Several studies indicate that the spawning period of Atlantic bluefin tuna is about 3 months, from May to July for eastern stock and from April to June for western stock (Clay, 1991; Knapp et al., 2014). According to Diaz & Turner (2007) the sizes of the individuals caught in this study from January to April correspond to sexually mature individuals. The histological examination of gonads showed that 48% of female and 67% of males were reproductively active. Male individuals in spawning stage were found after mid-March and males in regressing stage with evidence of residual SZ from previous spawning were found in late March and early April. For females, the most frequent ovary stage in March was spawning capable and one female in spawning stage was found in April, corresponding with the spawning season for western stock (Schaefer, 2001; Teo, Boustany & Block, 2007). Lutcavage et al. (1999) expressed the need to consider other possible spawning areas for western stock and discuss the possibility of a spawning zone in the mid-Atlantic region, with similar hydrographic characteristics to the spawning area of the north Gulf of Mexico. However, they could not prove the existence of a new spawning zone due to the lack of histological evidence. In the present study individuals in spawning capable (n = 20) and in spawning (n = 5) stages have been found in Mexican waters, suggesting a wider spawning area, beyond just the northern zone, potentially encompassing the entire Gulf of Mexico.

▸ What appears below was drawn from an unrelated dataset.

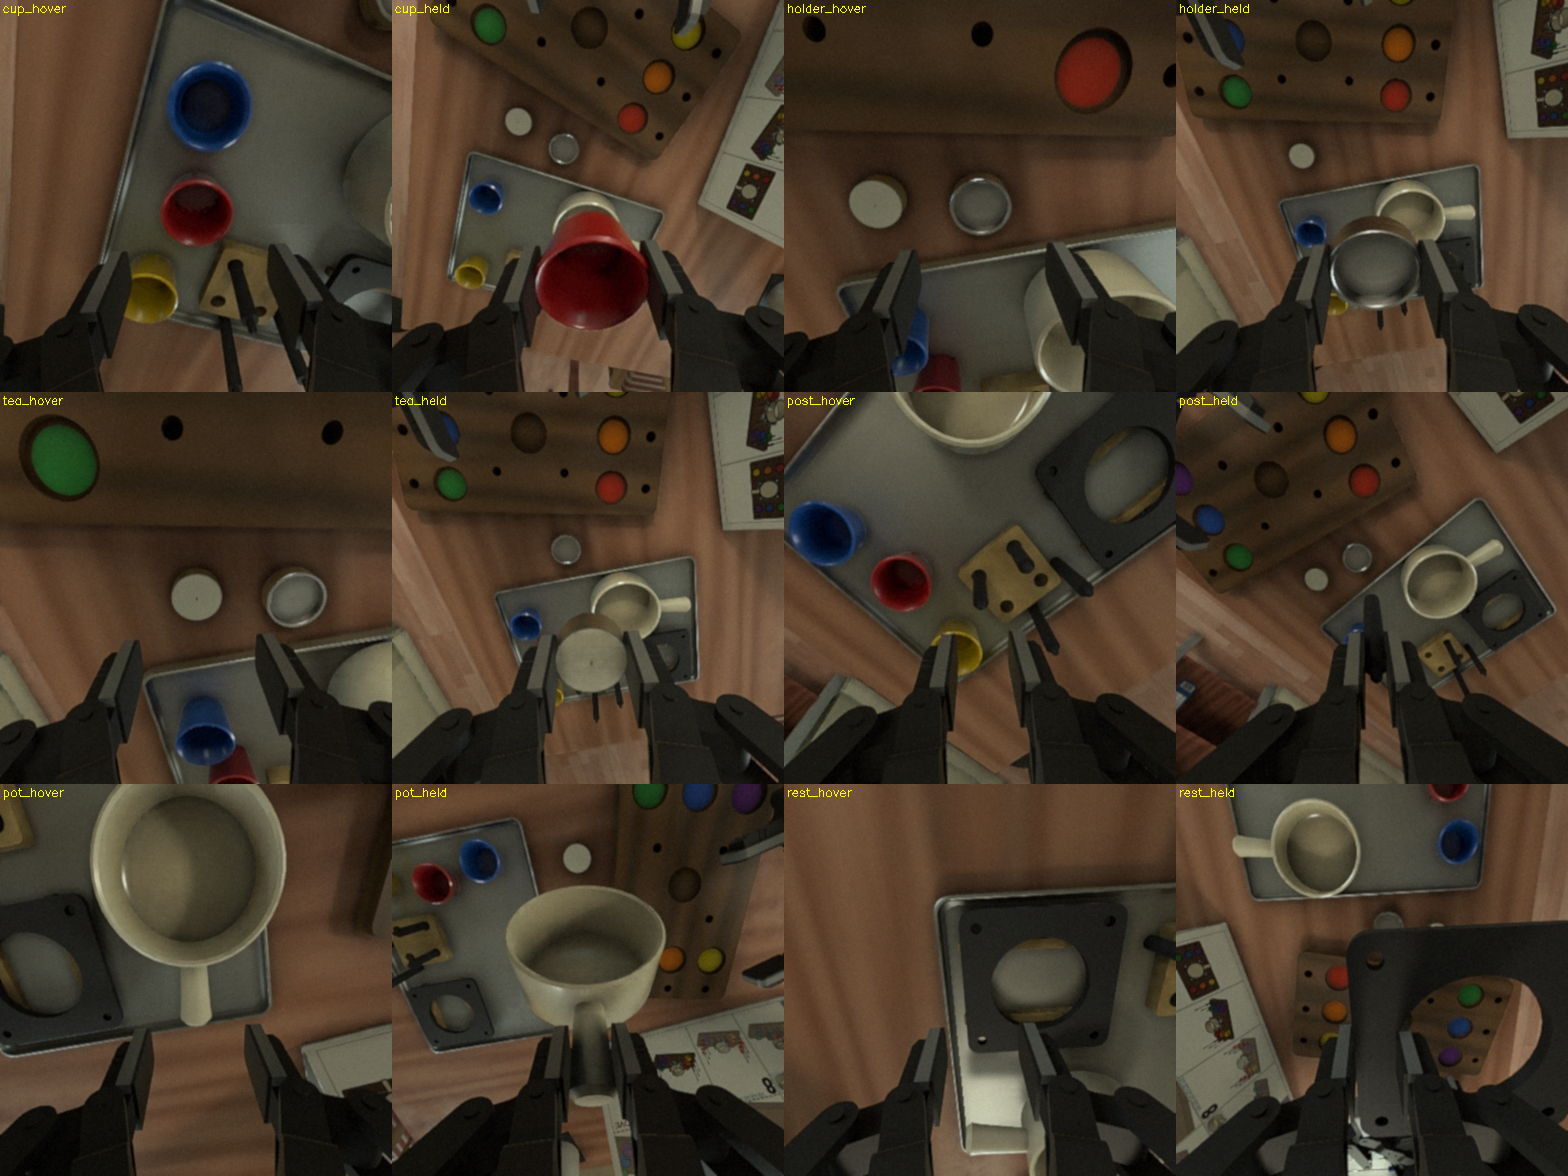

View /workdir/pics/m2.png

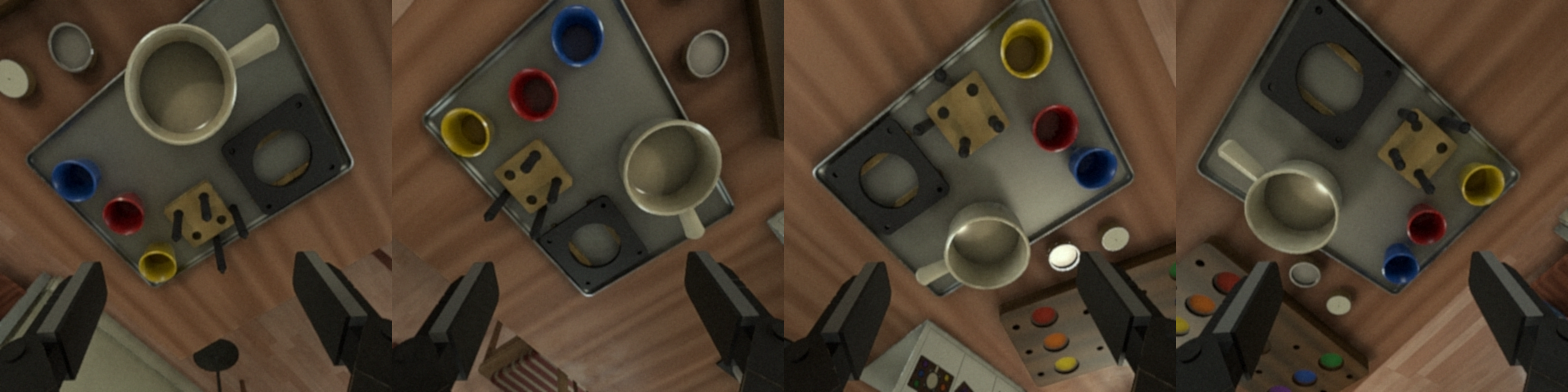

Additional studies are needed to support the southern Gulf of Mexico as a habitual spawning area. However four pieces of evidence to show that the southern Gulf of Mexico could be part of the spawning zone for Atlantic bluefin tuna and therefore suggest the possibility that the entire Gulf of Mexico may be a spawning zone for this species: (1) There is a marked seasonal occurrence of individuals, (2) SST is appropriate to carry out the reproduction of this species, (3) the sizes of fish caught correspond to sexually mature individuals, and (4) the histological analysis of gonads shows individuals in active reproductive stages (spawning capable and spawning).